No Brasil, já existem fab labs em várias cidades, mas a divulgação ainda é tímida. No caso do laboratório do CEU Heliópolis, há uma coordenação com o projeto Bairro Educador da região, o que faz com que o laboratório seja muito utilizado pelas crianças e jovens das escolas locais. “Discutimos ações conjuntas e já impactamos 56 escolas da região do Ipiranga com nossos projetos de capacitação de professores, que hoje voltam com seus alunos”, conta Yuri Alexsander Tavares Pereira, líder do Fab Lab Heliópolis.
Empreendedorismo
A mineira Heloísa Neves, fundadora do We Fab e professora do Insper, é uma das pioneiras no desenvolvimento e implementação de fab labs no Brasil. Formada em arquitetura, ela conheceu o movimento maker em 2012, quando passou um ano sabático na Espanha. No Fab Lab Barcelona, ela participou de um curso livre, ministrado pelo MIT e coordenado pelo Fab Academy.
Heloísa admite que passou o primeiro mês reclamando com o fab manager que pagou caro pelo curso e não estava aprendendo. “Demorou um pouco para eu entender que temos que pensar de maneira horizontal e ver que o professor não tem resposta para tudo”, conta. Aliás, muitas vezes a resposta está com o colega. “O maker é uma pessoa que, independentemente de título, tornou-se um expert naquele tema, e quer compartilhar o que aprendeu”, explica ela.
A maker revela que o foco dos fab labs é inovação na área social e educação. “Mas ele não é um espaço para criar produtos complexos e sim acolher pessoas." Em suas viagens, ela percebeu o grande alcance dos fab labs também na Holanda, nos Estados Unidos, e na França e ressalta que, no Brasil, o alcance ainda é limitado principalmente a estudantes de faculdades de arquitetura, design e engenharia. “Está muito elitizado ainda, dá para ampliar”, garante.
Educação por projeto
O Garagem abriu as portas em 2012 como o primeiro fab lab independente do país. Em 2015, a Associação Garagem Fab Lab se mudou do centro de São Paulo para o bairro de Barra Funda, com foco em se tornar um espaço construído pela comunidade. Sem vínculo ou financiamento de nenhuma instituição, o espaço sem fins comerciais conseguiu recursos para reforma por meio de crowdfunding. Todos os móveis do laboratório foram feitos pela CNC, uma fresadora (máquina guiada via computador) capaz de fazer peças maiores. “A própria CNC foi construída aqui, por um arquiteto e um químico, e também temos a nossa própria impressora 3D, feita por mim, que sou designer de produtos e por um amigo fotógrafo”, conta Tauan Bernardo, diretor do Garagem.
Ali, a regra do “faça você mesmo” atrai pessoas curiosas e autodidatas, que pagam um valor mensal para utilizar o espaço ou participar dos cursos.
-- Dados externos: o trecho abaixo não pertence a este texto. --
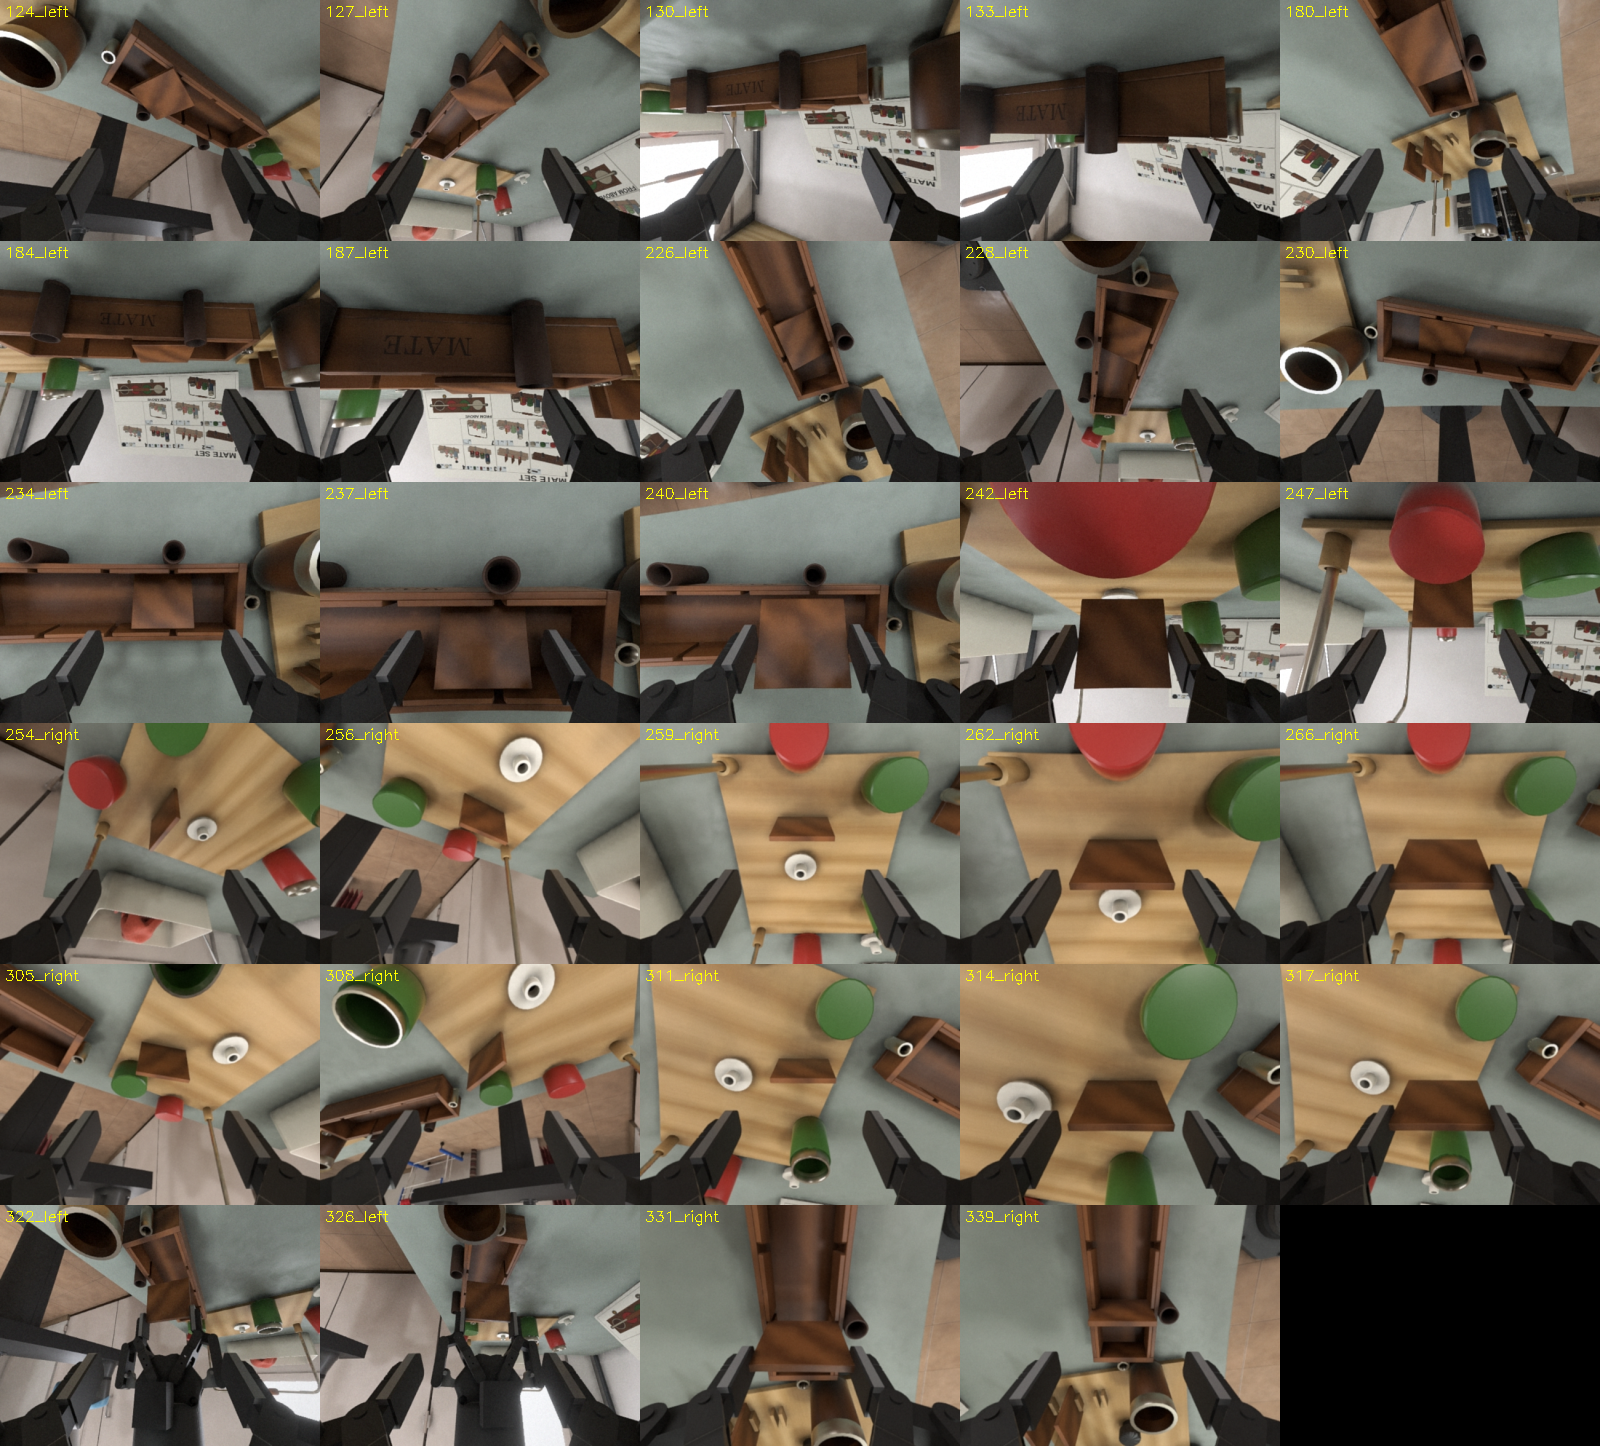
E não há barreira para o acesso à tecnologia. “O conjunto de máquinas é adequado para pessoas que não têm conhecimento técnico”, afirma Tauan. O espaço recebe muitas crianças, especialmente para os cursos de programação e robótica.
“Somos bastante requisitados por empresas e instituições de educação para trazer o movimento maker para dentro da escolar”, conta Tauan. Essa experiência fez com que o Garagem montasse um grupo de estudos para entender como a educação pode interagir melhor com o movimento maker. “Trabalhamos com a ideia de educação por projeto, bastante difundida nos Estados Unidos e Europa”, afirma. Trata-se de uma metodologia de trabalho educacional que tem como objetivo a construção do conhecimento em torno de metas definidas previamente por professores e alunos. “Para realizar projetos, os estudantes precisam aprender as disciplinas”, conta Tauan.